Yesilipek M. A., Karasu G., Kazik M., Uygun V., Ozturk Z.

PEDIATRIC HEMATOLOGY AND ONCOLOGY, cilt.27, sa.5, ss.374-379, 2010 (SCI-Expanded) identifier identifier identifier

  • Yayın Türü: Makale / Tam Makale
  • Cilt numarası: 27 Sayı: 5
  • Basım Tarihi: 2010
  • Doi Numarası: 10.3109/08880011003739463
  • Dergi Adı: PEDIATRIC HEMATOLOGY AND ONCOLOGY
  • Derginin Tarandığı İndeksler: Science Citation Index Expanded (SCI-EXPANDED), Scopus
  • Sayfa Sayıları: ss.374-379
  • Anahtar Kelimeler: bone marrow transplantation, iron overload, thalassemia, BONE-MARROW-TRANSPLANTATION, SERUM FERRITIN, OVERLOAD, DEFERASIROX, BURDEN
  • Akdeniz Üniversitesi Adresli: Evet

Özet

Allogeneic hematopoetic stem cell transplantation (HSCT) is the only radical cure of beta-thalassemia. However, iron overload remains a cause of morbidity and mortality in posttransplant period. The authors present 7 patients as a preliminary report who underwent bone marrow transplant (BMT) and received oral chelating therapy (deferasirox) because of poor compliance to phlebotomy and desferrioxamine.

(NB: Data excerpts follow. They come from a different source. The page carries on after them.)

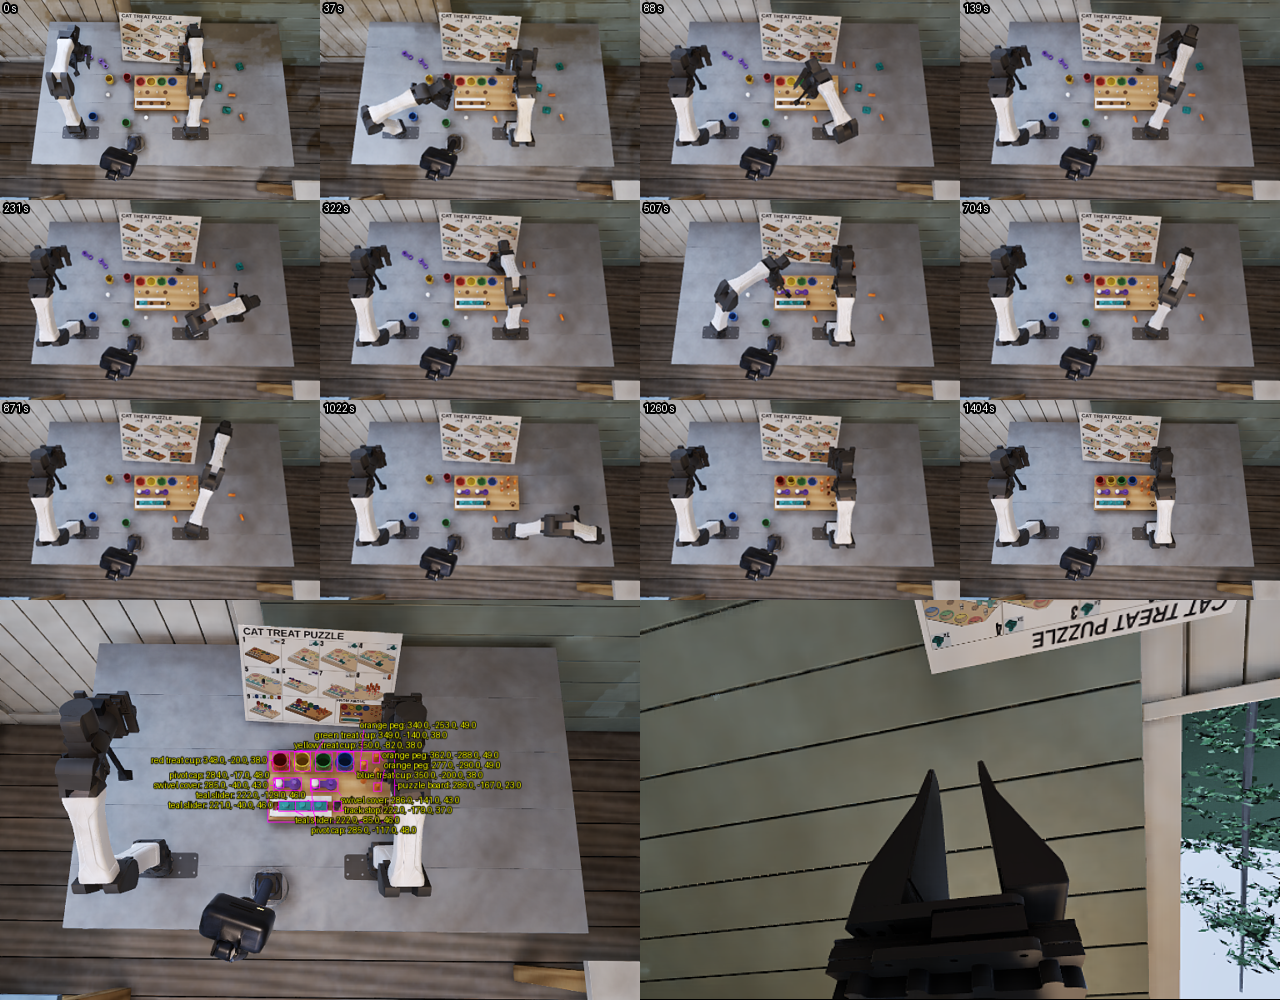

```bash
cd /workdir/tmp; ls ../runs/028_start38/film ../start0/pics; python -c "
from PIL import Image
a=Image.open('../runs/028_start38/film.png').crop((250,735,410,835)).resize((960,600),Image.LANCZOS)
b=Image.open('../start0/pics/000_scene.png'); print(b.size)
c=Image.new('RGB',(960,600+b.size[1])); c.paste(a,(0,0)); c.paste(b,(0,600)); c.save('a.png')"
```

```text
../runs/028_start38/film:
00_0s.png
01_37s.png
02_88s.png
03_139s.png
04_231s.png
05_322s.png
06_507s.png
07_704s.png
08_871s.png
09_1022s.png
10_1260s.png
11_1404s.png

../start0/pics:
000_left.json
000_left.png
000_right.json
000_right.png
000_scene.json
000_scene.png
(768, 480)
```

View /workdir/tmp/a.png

The patients investigated mainly for possible side effects of deferasirox. No negative effect was seen in aspartate aminotransferase (AST), alanine aminotransferase (ALT), hemoglobin (Hb), and donor chimerism of the patients while serum ferritin levels significantly reduced (P = .018). Although serum creatinin significantly increased (P = .034), it was in normal limits in all patients. The authors believe that this report shows promising findings to plan further studies to clarify clinical safety and efficacy of deferasirox in posttransplant period.